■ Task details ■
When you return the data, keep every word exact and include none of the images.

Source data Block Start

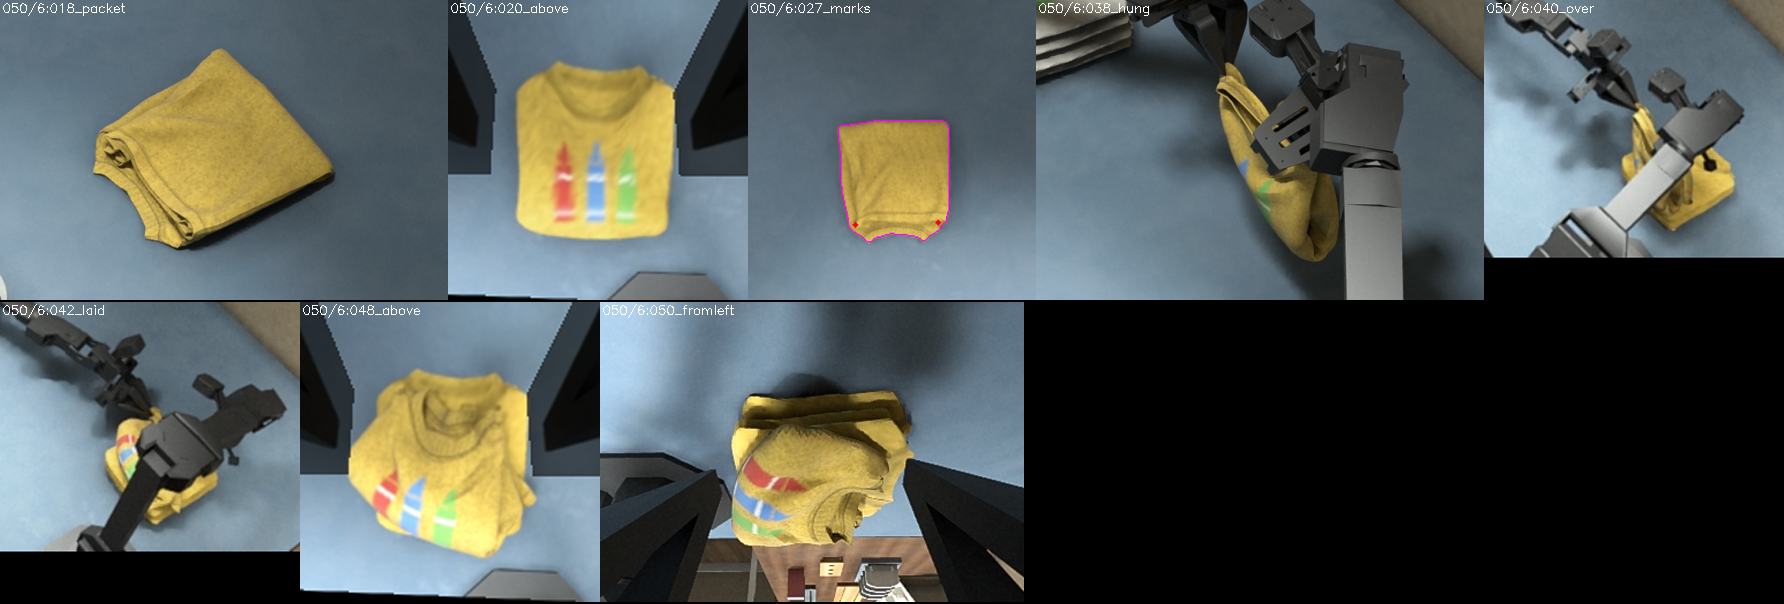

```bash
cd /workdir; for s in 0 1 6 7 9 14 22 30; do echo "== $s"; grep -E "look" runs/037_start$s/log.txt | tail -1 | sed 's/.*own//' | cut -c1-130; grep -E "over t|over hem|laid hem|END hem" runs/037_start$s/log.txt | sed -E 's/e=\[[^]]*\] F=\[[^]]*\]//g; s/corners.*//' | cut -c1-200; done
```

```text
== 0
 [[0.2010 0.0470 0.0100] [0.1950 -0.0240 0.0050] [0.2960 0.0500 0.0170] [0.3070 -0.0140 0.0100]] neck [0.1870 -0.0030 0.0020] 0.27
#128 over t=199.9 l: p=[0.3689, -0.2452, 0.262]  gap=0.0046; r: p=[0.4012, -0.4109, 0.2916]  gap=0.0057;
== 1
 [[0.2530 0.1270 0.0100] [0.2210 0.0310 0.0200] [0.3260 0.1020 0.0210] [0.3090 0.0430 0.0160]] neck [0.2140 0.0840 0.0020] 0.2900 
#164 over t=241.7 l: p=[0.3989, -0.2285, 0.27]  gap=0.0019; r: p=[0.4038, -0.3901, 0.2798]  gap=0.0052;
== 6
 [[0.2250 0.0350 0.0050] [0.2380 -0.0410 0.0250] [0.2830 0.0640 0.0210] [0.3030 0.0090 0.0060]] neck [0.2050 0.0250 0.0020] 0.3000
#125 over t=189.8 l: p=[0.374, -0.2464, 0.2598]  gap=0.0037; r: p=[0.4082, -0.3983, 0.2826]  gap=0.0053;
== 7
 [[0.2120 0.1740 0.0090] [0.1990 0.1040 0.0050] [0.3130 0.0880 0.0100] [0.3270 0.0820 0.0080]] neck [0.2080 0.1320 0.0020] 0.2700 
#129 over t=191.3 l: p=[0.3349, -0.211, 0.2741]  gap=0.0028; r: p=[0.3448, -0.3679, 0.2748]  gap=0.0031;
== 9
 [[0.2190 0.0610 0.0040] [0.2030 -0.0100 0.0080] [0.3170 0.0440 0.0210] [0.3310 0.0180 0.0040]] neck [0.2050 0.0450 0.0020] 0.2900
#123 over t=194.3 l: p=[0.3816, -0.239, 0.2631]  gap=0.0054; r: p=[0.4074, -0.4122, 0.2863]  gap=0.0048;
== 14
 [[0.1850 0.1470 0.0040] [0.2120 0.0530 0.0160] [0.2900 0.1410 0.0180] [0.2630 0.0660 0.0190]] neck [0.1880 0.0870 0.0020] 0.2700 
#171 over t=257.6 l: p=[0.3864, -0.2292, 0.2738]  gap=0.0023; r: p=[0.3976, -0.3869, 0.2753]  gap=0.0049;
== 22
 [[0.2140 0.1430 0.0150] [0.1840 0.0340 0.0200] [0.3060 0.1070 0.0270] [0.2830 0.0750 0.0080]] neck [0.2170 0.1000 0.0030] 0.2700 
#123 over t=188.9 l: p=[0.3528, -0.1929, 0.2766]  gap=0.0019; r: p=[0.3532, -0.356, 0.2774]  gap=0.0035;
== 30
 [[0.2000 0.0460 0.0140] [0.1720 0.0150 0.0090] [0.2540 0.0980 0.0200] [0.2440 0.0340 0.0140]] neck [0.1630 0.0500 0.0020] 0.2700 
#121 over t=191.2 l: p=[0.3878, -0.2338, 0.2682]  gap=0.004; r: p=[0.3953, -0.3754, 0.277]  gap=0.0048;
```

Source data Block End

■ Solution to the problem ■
```bash
cd /workdir; for s in 0 1 6 7 9 14 22 30; do echo "== $s"; grep -E "look" runs/037_start$s/log.txt | tail -1 | sed 's/.*own//' | cut -c1-130; grep -E "over t|over hem|laid hem|END hem" runs/037_start$s/log.txt | sed -E 's/e=\[[^]]*\] F=\[[^]]*\]//g; s/corners.*//' | cut -c1-200; done
```

```text
== 0
 [[0.2010 0.0470 0.0100] [0.1950 -0.0240 0.0050] [0.2960 0.0500 0.0170] [0.3070 -0.0140 0.0100]] neck [0.1870 -0.0030 0.0020] 0.27
#128 over t=199.9 l: p=[0.3689, -0.2452, 0.262]  gap=0.0046; r: p=[0.4012, -0.4109, 0.2916]  gap=0.0057;
== 1
 [[0.2530 0.1270 0.0100] [0.2210 0.0310 0.0200] [0.3260 0.1020 0.0210] [0.3090 0.0430 0.0160]] neck [0.2140 0.0840 0.0020] 0.2900 
#164 over t=241.7 l: p=[0.3989, -0.2285, 0.27]  gap=0.0019; r: p=[0.4038, -0.3901, 0.2798]  gap=0.0052;
== 6
 [[0.2250 0.0350 0.0050] [0.2380 -0.0410 0.0250] [0.2830 0.0640 0.0210] [0.3030 0.0090 0.0060]] neck [0.2050 0.0250 0.0020] 0.3000
#125 over t=189.8 l: p=[0.374, -0.2464, 0.2598]  gap=0.0037; r: p=[0.4082, -0.3983, 0.2826]  gap=0.0053;
== 7
 [[0.2120 0.1740 0.0090] [0.1990 0.1040 0.0050] [0.3130 0.0880 0.0100] [0.3270 0.0820 0.0080]] neck [0.2080 0.1320 0.0020] 0.2700 
#129 over t=191.3 l: p=[0.3349, -0.211, 0.2741]  gap=0.0028; r: p=[0.3448, -0.3679, 0.2748]  gap=0.0031;
== 9
 [[0.2190 0.0610 0.0040] [0.2030 -0.0100 0.0080] [0.3170 0.0440 0.0210] [0.3310 0.0180 0.0040]] neck [0.2050 0.0450 0.0020] 0.2900
#123 over t=194.3 l: p=[0.3816, -0.239, 0.2631]  gap=0.0054; r: p=[0.4074, -0.4122, 0.2863]  gap=0.0048;
== 14
 [[0.1850 0.1470 0.0040] [0.2120 0.0530 0.0160] [0.2900 0.1410 0.0180] [0.2630 0.0660 0.0190]] neck [0.1880 0.0870 0.0020] 0.2700 
#171 over t=257.6 l: p=[0.3864, -0.2292, 0.2738]  gap=0.0023; r: p=[0.3976, -0.3869, 0.2753]  gap=0.0049;
== 22
 [[0.2140 0.1430 0.0150] [0.1840 0.0340 0.0200] [0.3060 0.1070 0.0270] [0.2830 0.0750 0.0080]] neck [0.2170 0.1000 0.0030] 0.2700 
#123 over t=188.9 l: p=[0.3528, -0.1929, 0.2766]  gap=0.0019; r: p=[0.3532, -0.356, 0.2774]  gap=0.0035;
== 30
 [[0.2000 0.0460 0.0140] [0.1720 0.0150 0.0090] [0.2540 0.0980 0.0200] [0.2440 0.0340 0.0140]] neck [0.1630 0.0500 0.0020] 0.2700 
#121 over t=191.2 l: p=[0.3878, -0.2338, 0.2682]  gap=0.004; r: p=[0.3953, -0.3754, 0.277]  gap=0.0048;
```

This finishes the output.